When I was in university, I took a course called Embodiment. It was taught by a Montessori-educated artist who thought the best thing to do with a class of 45 strait-laced honors students was perform experimental skits. We started every lesson by taking seven deep breaths, which I would love in the right setting and only tolerated in the fluorescent lighting of a cold, vinyl-floor classroom. As a class, we understood that we were not in a safe space for embarrassing ourselves and thus, spent a good portion of the time eyeing each other knowingly to reinforce that we were simply going along with it, and not like, you know, actually into this sort of thing.
It required a small collective kindness to engage with the material genuinely, but in the end, our level of commitment was higher than I expected. We chanted poems and made structures out of stacking chairs and sang about freedom and AI and environmental restoration. It was entertaining, almost meaningful (but not quite), and a perfectly fine way to earn 3 credits.

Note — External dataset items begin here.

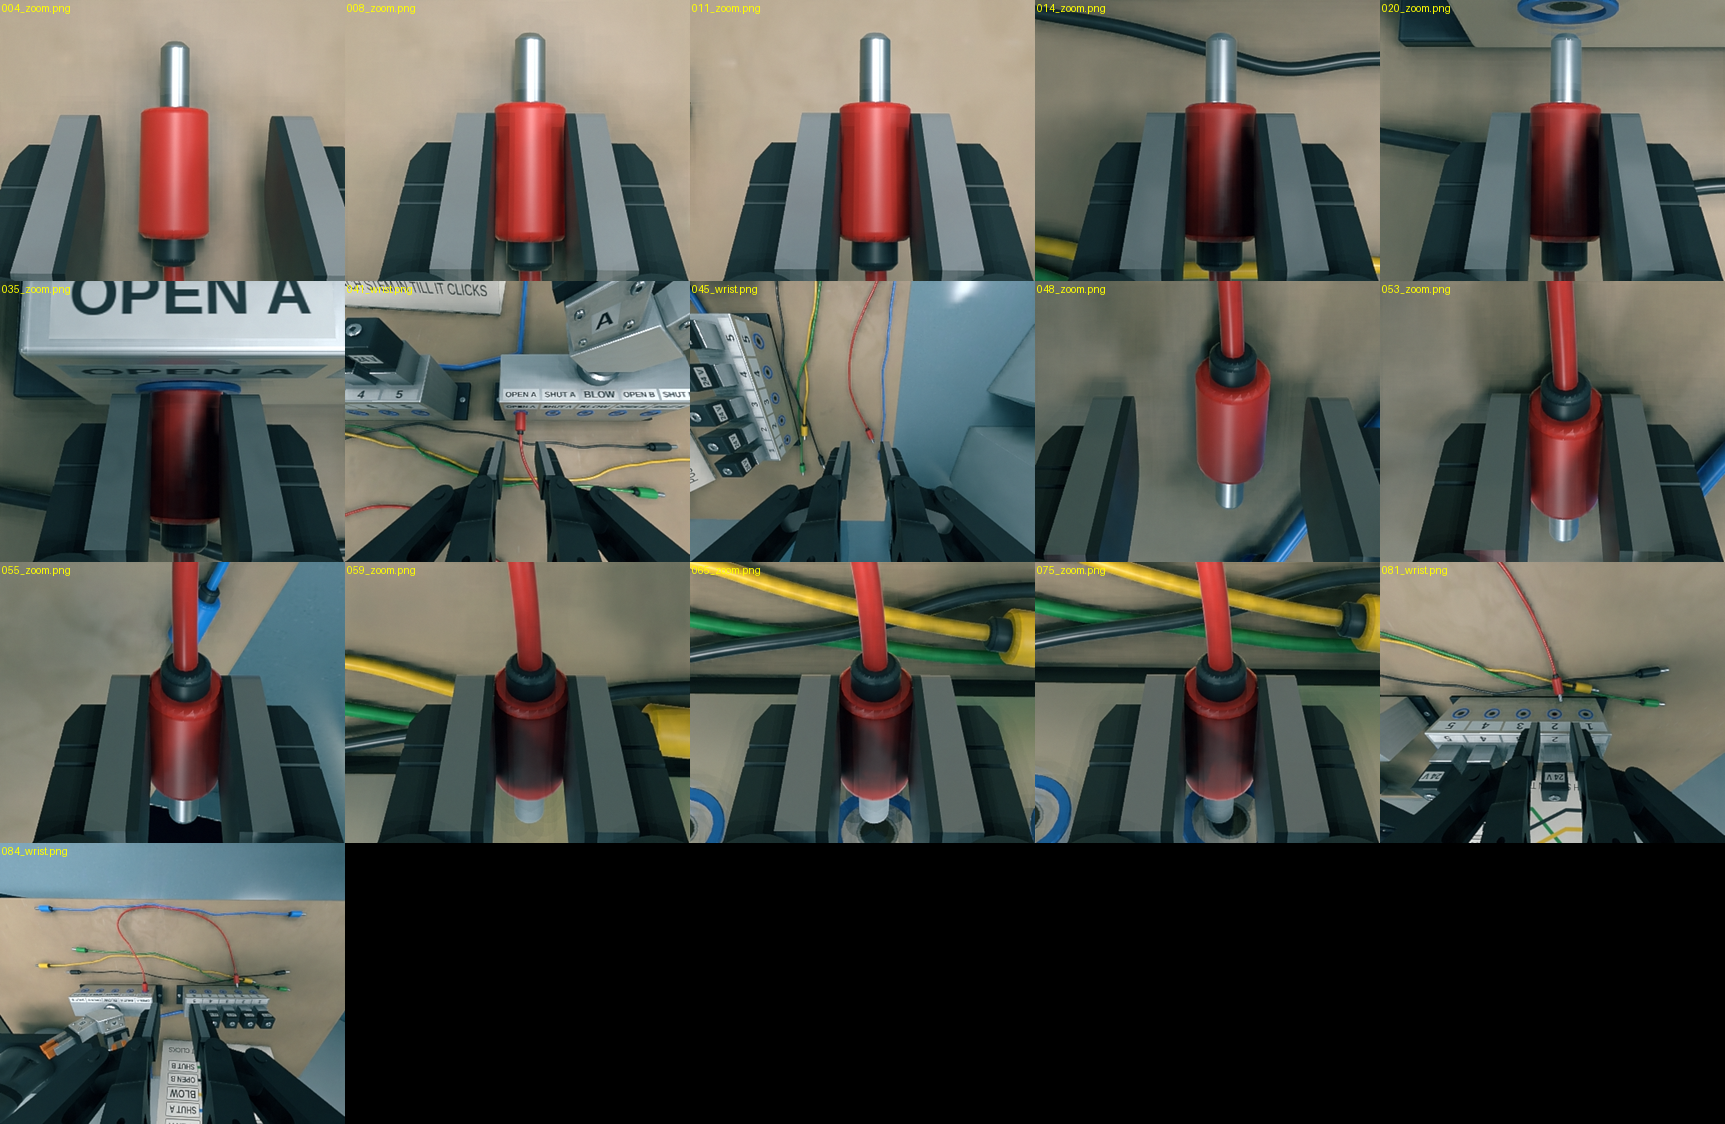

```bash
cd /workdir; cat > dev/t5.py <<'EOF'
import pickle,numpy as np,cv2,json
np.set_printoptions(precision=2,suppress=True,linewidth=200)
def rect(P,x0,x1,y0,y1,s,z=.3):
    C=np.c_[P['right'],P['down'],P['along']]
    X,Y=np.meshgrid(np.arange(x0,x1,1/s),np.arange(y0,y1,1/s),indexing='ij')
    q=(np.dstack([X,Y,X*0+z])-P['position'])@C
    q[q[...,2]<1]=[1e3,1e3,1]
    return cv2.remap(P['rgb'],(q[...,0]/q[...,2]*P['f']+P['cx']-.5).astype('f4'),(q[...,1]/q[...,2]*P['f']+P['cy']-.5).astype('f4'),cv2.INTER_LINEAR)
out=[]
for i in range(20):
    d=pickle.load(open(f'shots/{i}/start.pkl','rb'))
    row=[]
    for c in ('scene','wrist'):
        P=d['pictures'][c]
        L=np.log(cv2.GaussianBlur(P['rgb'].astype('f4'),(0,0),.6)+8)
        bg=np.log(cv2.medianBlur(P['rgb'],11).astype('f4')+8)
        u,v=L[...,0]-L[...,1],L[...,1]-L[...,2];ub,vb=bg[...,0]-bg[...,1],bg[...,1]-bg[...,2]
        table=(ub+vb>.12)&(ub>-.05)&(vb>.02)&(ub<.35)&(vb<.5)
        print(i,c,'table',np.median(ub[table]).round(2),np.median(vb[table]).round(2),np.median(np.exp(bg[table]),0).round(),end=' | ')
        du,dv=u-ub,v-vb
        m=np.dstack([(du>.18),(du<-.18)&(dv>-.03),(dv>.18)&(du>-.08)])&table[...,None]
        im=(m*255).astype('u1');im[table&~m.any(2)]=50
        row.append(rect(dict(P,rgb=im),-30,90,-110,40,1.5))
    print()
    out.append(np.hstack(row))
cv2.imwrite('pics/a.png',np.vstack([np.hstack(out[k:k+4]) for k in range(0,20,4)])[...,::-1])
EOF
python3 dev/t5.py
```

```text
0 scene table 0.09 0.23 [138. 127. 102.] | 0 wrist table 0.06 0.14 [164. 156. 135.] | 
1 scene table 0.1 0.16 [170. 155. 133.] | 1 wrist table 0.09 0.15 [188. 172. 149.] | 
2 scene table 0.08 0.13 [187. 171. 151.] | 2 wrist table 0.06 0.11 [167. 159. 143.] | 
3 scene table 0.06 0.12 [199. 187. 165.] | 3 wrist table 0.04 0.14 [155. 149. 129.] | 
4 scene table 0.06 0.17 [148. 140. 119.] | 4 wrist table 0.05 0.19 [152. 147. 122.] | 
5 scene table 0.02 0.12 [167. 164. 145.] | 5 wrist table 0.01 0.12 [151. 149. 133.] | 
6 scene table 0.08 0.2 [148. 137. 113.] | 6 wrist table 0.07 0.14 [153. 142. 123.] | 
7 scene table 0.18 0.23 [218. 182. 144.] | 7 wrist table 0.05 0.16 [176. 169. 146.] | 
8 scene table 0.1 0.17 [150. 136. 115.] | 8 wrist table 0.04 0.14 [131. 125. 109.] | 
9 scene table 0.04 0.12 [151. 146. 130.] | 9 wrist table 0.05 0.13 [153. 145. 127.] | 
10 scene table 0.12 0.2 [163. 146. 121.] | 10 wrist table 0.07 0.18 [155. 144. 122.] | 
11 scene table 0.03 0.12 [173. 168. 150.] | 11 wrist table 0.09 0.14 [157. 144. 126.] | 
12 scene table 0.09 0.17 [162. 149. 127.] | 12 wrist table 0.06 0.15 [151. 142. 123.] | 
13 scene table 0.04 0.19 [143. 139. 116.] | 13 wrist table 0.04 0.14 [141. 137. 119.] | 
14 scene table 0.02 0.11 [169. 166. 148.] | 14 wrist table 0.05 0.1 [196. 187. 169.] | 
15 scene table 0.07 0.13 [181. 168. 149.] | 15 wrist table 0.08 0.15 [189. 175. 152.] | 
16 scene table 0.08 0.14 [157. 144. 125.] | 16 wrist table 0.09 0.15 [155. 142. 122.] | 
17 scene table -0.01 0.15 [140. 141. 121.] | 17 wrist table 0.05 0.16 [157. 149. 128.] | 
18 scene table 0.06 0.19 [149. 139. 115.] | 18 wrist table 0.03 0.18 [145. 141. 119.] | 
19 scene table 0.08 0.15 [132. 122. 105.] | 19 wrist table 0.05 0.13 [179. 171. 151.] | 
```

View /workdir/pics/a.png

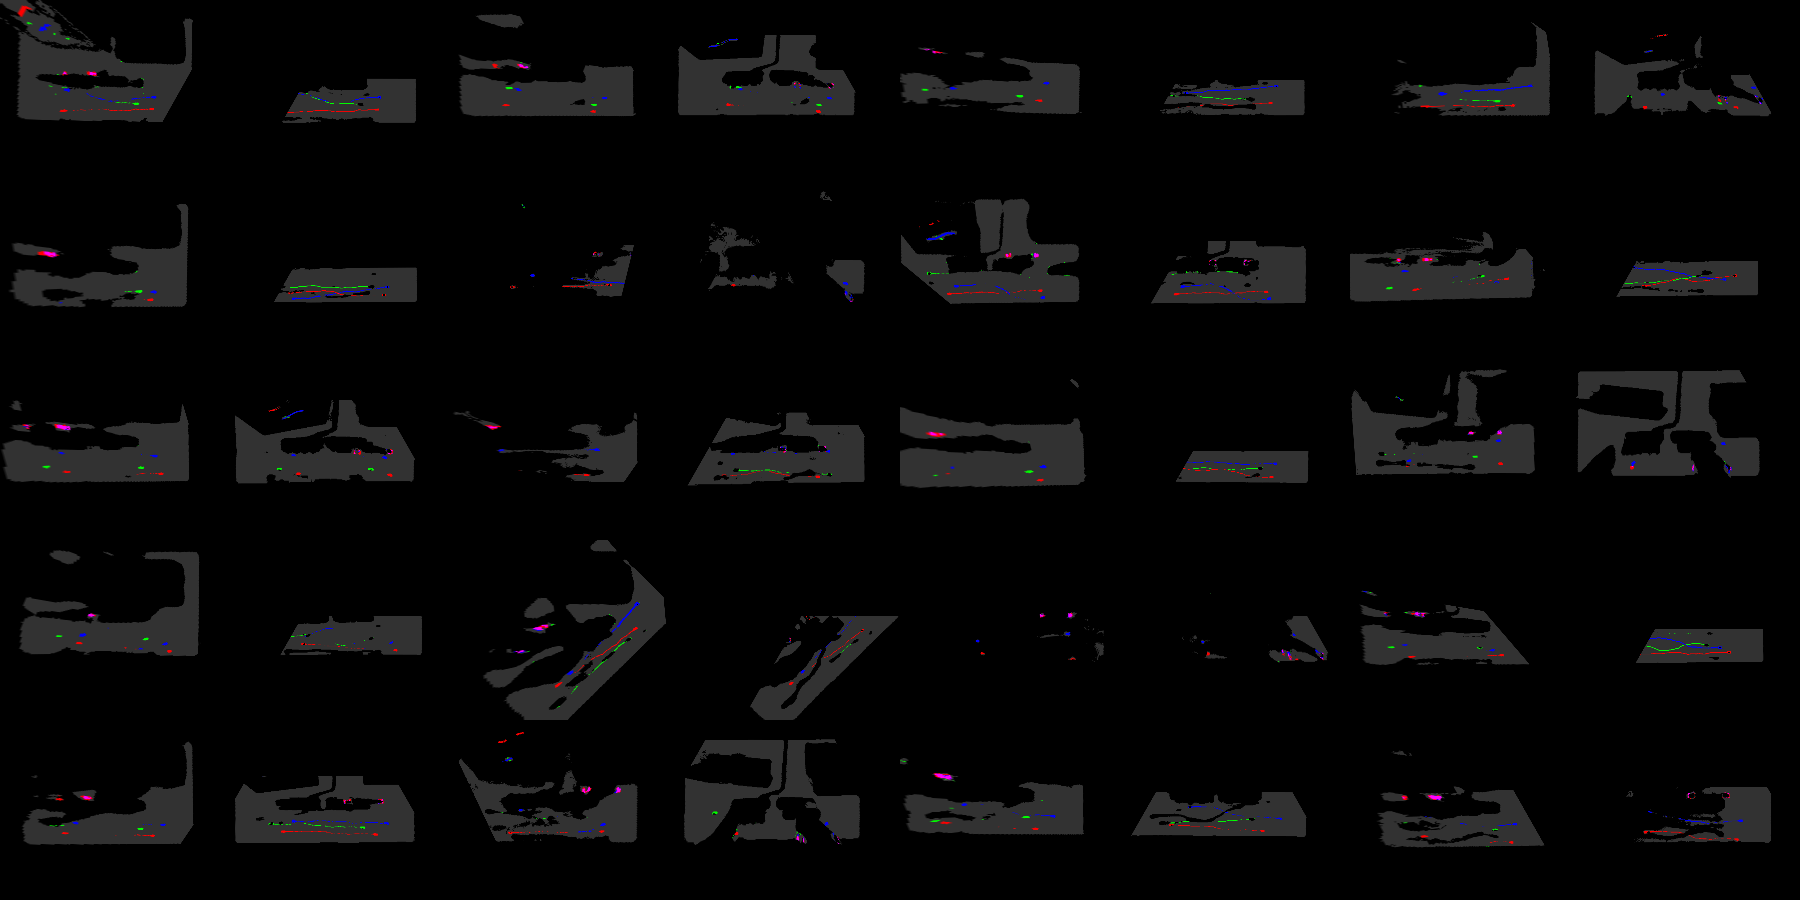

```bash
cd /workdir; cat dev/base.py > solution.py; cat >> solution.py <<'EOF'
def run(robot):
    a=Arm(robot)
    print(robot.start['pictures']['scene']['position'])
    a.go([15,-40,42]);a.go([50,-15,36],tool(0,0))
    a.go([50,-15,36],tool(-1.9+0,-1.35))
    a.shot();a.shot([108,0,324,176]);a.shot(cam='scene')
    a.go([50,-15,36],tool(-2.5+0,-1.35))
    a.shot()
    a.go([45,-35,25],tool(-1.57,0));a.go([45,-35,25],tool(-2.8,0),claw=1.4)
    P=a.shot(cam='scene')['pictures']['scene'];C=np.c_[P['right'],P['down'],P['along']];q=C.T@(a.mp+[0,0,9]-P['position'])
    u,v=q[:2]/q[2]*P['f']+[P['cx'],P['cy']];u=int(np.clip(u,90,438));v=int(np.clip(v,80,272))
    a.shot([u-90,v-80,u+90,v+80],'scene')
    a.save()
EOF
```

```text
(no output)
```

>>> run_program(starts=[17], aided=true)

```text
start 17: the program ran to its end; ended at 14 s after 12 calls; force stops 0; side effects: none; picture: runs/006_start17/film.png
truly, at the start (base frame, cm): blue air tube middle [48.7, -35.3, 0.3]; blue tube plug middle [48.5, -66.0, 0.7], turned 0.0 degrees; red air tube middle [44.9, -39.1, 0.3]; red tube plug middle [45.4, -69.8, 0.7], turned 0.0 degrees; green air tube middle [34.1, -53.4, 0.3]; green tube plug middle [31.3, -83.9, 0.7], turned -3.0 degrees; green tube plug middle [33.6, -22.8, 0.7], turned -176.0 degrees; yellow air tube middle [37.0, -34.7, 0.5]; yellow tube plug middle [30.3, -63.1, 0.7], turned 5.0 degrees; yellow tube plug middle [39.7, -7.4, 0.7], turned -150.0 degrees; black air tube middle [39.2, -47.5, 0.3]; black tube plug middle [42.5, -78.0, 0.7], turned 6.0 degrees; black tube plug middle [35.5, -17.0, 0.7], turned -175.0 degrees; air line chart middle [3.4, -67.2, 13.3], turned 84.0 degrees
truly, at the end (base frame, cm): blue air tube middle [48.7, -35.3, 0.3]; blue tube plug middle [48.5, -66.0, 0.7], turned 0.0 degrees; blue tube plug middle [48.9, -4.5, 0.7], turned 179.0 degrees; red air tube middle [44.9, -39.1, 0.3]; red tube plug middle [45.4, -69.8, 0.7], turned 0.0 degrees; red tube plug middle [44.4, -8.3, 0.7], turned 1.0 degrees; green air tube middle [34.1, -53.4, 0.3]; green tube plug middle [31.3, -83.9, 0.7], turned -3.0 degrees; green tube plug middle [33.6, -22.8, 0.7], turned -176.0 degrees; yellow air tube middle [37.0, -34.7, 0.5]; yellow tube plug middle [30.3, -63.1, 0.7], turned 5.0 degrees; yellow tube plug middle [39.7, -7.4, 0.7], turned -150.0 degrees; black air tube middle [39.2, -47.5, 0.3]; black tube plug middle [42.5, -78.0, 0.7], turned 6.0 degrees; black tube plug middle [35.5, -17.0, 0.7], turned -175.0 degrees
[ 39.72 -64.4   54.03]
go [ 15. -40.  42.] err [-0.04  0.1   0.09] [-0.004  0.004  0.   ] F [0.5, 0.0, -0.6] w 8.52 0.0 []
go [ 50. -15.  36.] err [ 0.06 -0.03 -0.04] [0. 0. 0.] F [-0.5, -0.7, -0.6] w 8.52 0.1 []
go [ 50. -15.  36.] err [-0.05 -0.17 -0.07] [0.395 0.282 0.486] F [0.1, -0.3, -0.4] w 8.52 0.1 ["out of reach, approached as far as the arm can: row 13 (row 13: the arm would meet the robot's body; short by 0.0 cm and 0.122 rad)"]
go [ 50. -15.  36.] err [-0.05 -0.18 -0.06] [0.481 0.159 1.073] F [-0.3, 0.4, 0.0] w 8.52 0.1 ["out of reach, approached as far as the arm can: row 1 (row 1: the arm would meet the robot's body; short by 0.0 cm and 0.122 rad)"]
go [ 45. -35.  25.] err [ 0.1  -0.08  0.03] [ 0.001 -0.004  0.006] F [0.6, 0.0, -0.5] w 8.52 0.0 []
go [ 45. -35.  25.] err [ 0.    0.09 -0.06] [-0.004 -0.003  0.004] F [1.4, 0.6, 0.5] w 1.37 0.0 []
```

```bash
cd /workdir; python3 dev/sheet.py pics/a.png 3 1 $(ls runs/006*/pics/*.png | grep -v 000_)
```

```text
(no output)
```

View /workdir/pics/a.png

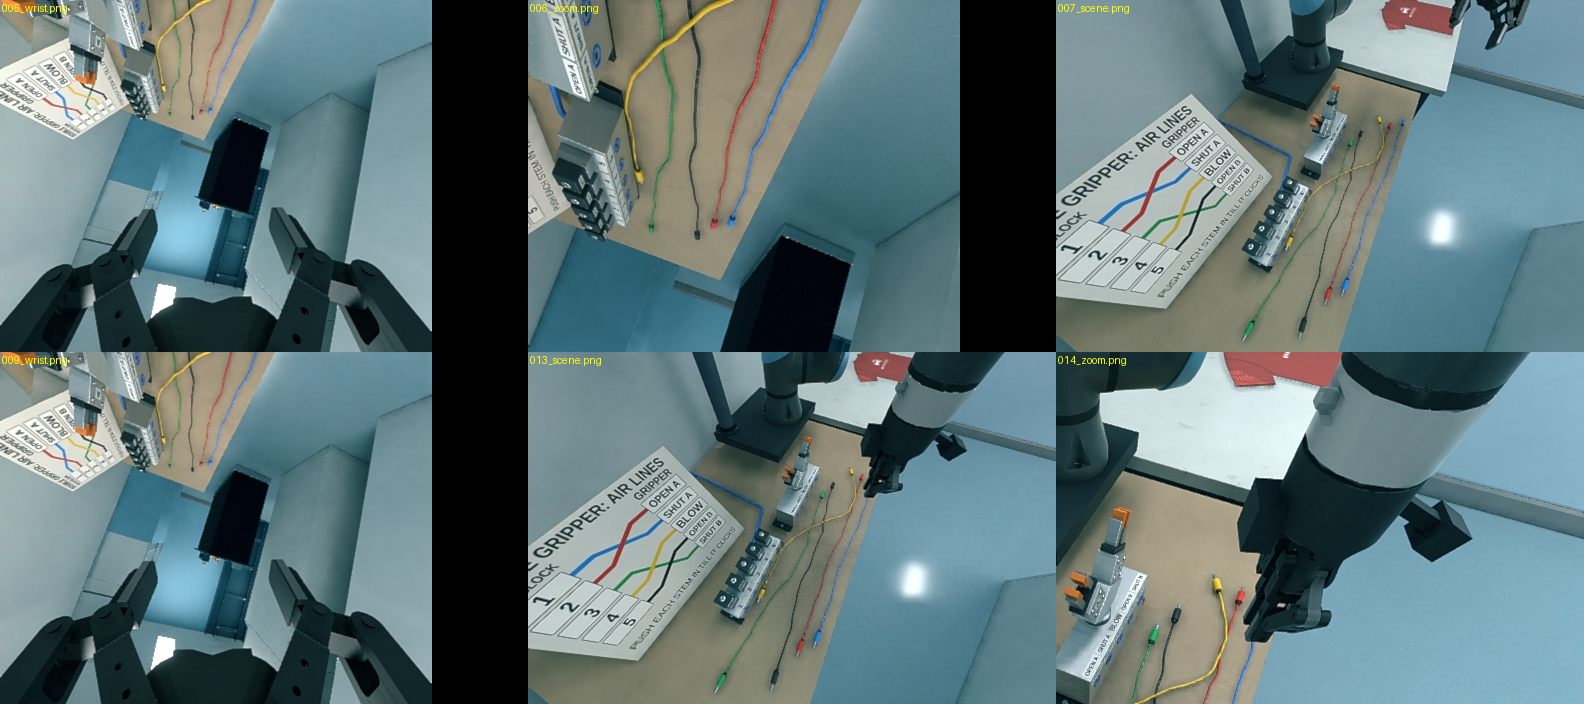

As I spend more time thinking about and caring for my body, I find myself revisiting the central question that guided our course, this time with a true and natural desire to land upon an answer: “What can a body do?”
A body can jump. A body can build. A body can rest. A body can create.
These are all responses I’ve generated before, but I am learning to appreciate the miraculousness that each of those four-word sentences contains. I have a newfound reverence for the flesh and bones that carry me, whoever and whatever me is. I’m empathizing with the popular sayings in all new ways; the body is a temple, the body is a biological machine, the body is the womb, the body is worthy of love. In the way that I cherish my mother, Mother Earth, and the glorious sun above, how can I not cherish what gives me life, and then more life?
“A body can” is a complete sentence. I added an extra word: A body can run. Then, I changed one more: My body can run. Soon: My body can run a marathon.